I don't think we need SliceProxy for now, so I'll proceed with the less invasive approach first to unblock myself.

jjsjann123 commented 1 month ago

Prototyping this in #1201 . but running into issues with slice via trace.

See this comment: https://github.com/Lightning-AI/lightning-thunder/pull/1201#issuecomment-2378213557

def foo(a, key):
    return thunder.clang.getitem(a, key)
a = torch.randn(2, 2, 9, device="cuda")
tracer = thunder.trace(inline_trace=False)
foo_trace = tracer(foo, a, (..., slice(None, 8, None)))
print(foo_trace)
# Constructed by Dead Code Elimination (took 0 milliseconds)
import thunder
import thunder.core.prims as prims
import torch
from thunder.executors.torchex import no_autocast

@torch.no_grad()
@no_autocast
def foo(a, key):
  # a: "cuda:0 f32[2, 2, 9]"
  # key: "Collection"
  _, _, = key
  t12 = prims.slice_prim(a, [0, 0, 0], [2, 2, i0], [1, 1, 1])  # t12: "cuda:0 f32[2, 2, 8]"
  return t12

The trace here isn't functional, the slice input isn't unpacked properly. Is this going back to SliceProxy, or did I miss something else again?

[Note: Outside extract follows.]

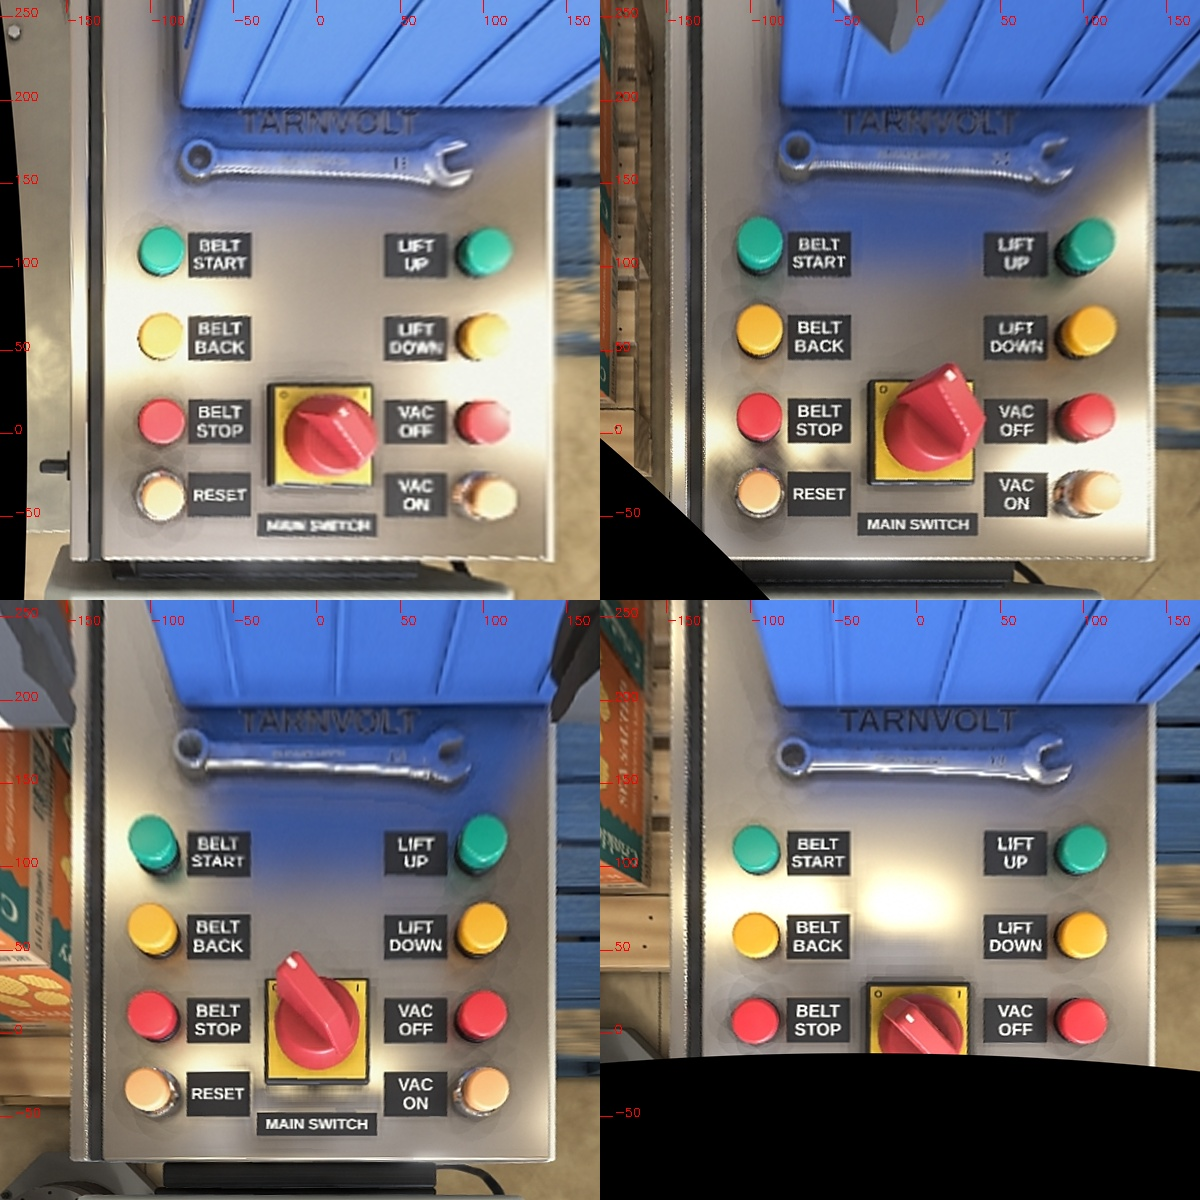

BTW, in the PR, the failure is encountered during grad transform. https://github.com/Lightning-AI/lightning-thunder/blob/59467aa5e401ea1c4d2c4e6f9e94d1dbe147a19e/thunder/core/transforms.py#L2280

jjsjann123 commented 1 month ago

Note, I think the issue is coming from the tree_flatten part I did. (I think I needed this change to explicitly mark dependency for entries in slice)

optree.register_pytree_node(
    slice,
    lambda s: ([s.start, s.stop, s.step], None, None),
    lambda _, children: slice(*children),
    namespace=OPTREE_NAMESPACE,
)

Somehow nothing is done for the flattening for list, yet list is unpacked properly. e.g.

def foo2(a, newshape):
    return thunder.clang.reshape(a, newshape)

foo2_trace = tracer(foo2, a, (2, 6, 3))
print(foo2_trace)
# Constructed by Dead Code Elimination (took 0 milliseconds)
import thunder
import thunder.core.prims as prims
import torch
from thunder.executors.torchex import no_autocast

@torch.no_grad()
@no_autocast
def foo2(a, newshape):
  # a: "cuda:0 f32[2, 2, 9]"
  # newshape: "Collection"
  i0, i1, i2, = newshape
  t15 = prims.reshape(a, (i0, i1, i2))  # t15: "cuda:0 f32[2, 6, 3]"
  return t15

Not sure if this is because of ListProxy... I'll try to dig deeper.

tfogal commented 1 month ago

Jie is this a problem with the default cache argument to thunder.jit? Or only with symbolic values?

jjsjann123 commented 1 month ago

Jie is this a problem with the default cache argument to thunder.jit? Or only with symbolic values?

got me a while to figure out how to access github. 🙇

Yeah this is only with symbolic values. I have it mostly figured out in my prototype PR #1201. There might be some remaining issues with pytree, but at least I should be able to close this issue with that PR. I should have it cleaned up shortly and ready for review.